Both versions have two gamma ray detectors. In the RST-A tool, both detectors are on the tool axis, separated by neutron and gamma ray shielding. In the RST-B tool, the detectors are offset from the tool axis and shielded to enhance the near detector's borehole sensitivity and the far detector's formation sensitivity. This allows the formation oil saturation and borehole oil holdup to be derived from the same RST-B C/O measurement. 

Locating Bypassed Oil

In early 1992, ARCO drilled and perforated a sidetrack well in area of Prudhoe Bay undergoing waterflooding. Less than six months later, production was 90% water with less than 200 BOPD, as expected. The original perforations extended from X415 to X440 ft. C/O logging measurements were made in the shut-in well with three different tools - the RST tool and two sondes from other service companies.

The RST results confirmed depletion over the perforated interval (Tracks 2 and 3).
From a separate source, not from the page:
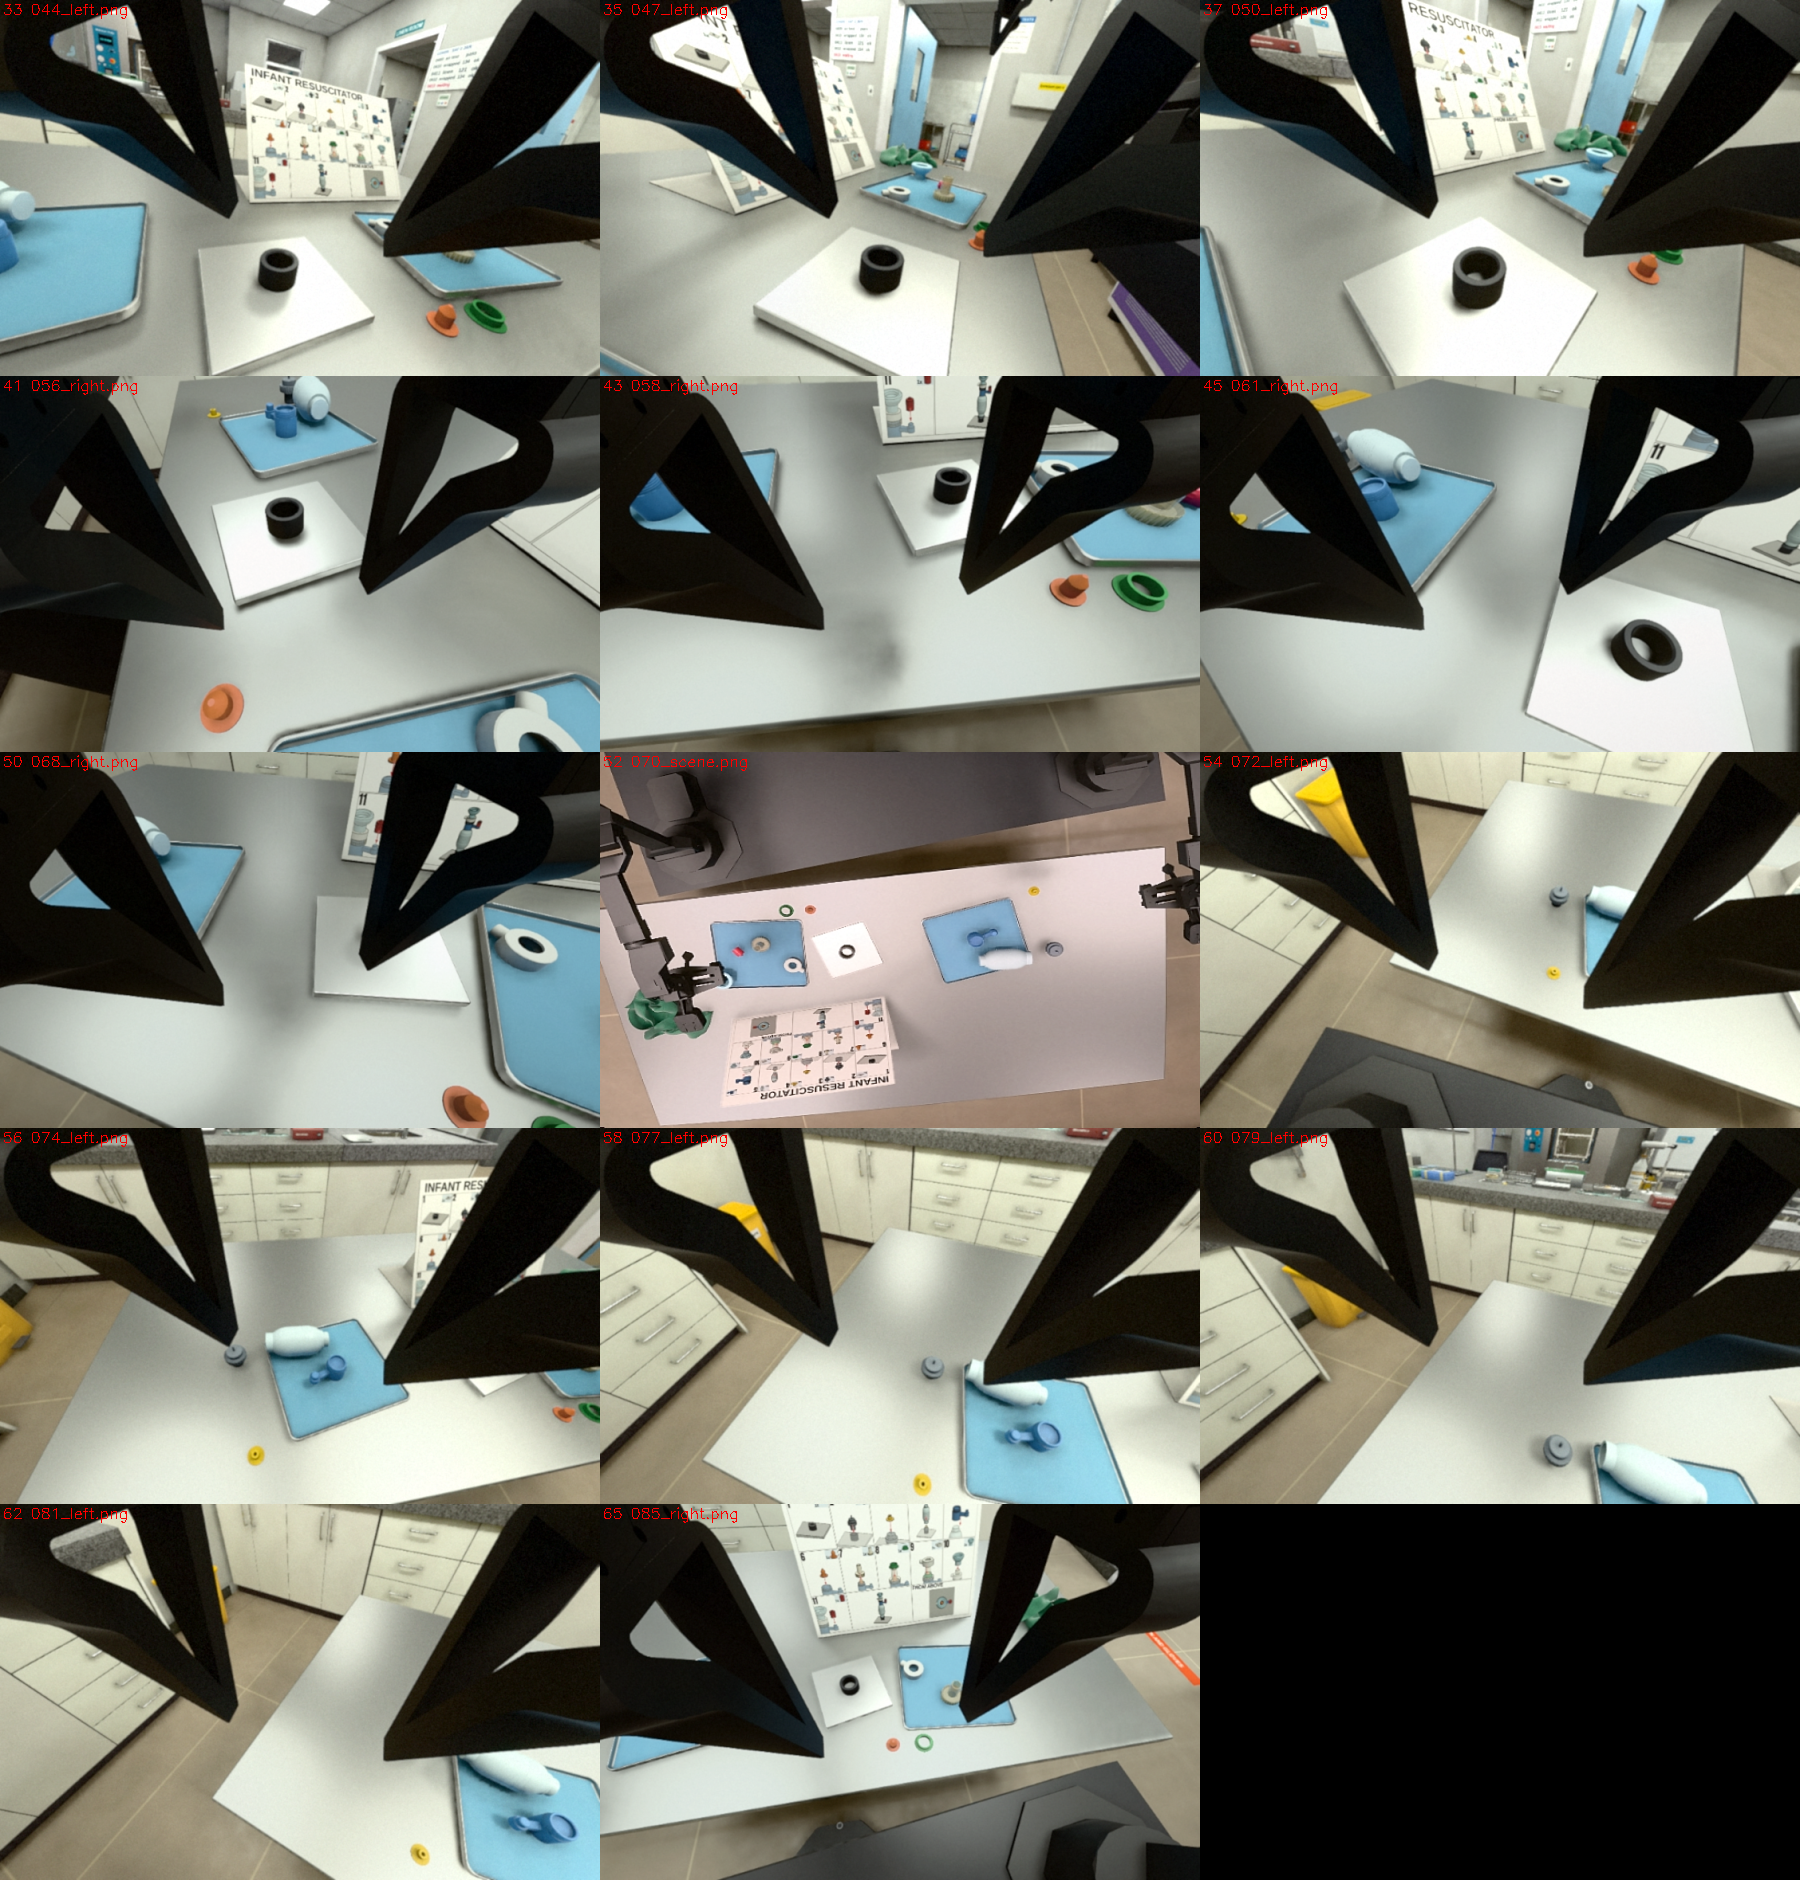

Effects of the miscible gas flood sweep are apparent throughout the reservoir. The total inelastic count rate ratio of the near and far detectors indicates qualitatively the presenc of gas in the reservoir. In addition, differences between the openhole fluid analysis and the RST fluid analysis were assumed to be gas.

One potential bypassed zone, A, was identified from X280 to X290 ft. A second zone, B, based on the openhole logs and a C/O log from another service company, was proposed from X220 to X230 ft. The RST log shows zone B to contain more gas and water than zone A.

After assessing the openhole logs and the three C/O logs, ARCo decided to perforate zone B. The initial production was 1000 BOPD with a 75% water cut. Production declined to 200 BOPD with more than 95% water cut in a matter of weeks. The decline prompted ARCO to perforate zone A, commingling production from earlier perforations. Production increased to an average of 600 BOPD and the water cut decreased to 90%. Subsequent production logs confirm that zone A is producing oil and gas and zone B is producing all of the water with some oil.

Modes of Operation

Flexibility is a key advantage of the RST tool. It operates in three modes that can be changed in real time while logging:

  • inelasitc-capture mode
  • capture-sigma mode
  • sigma mode

Inelastic-capture mode: The inelastic-capture mode offers C/O measurements for determining saturations when the formation water salinity is unknown, varying or too low for TDT logging. In addition to C/O logging , thermal neutron capture gamma-ray spectra are recorded after the neutron burst. Elemental yields from these spectra provide lithology, porosity and apparent water salinity information.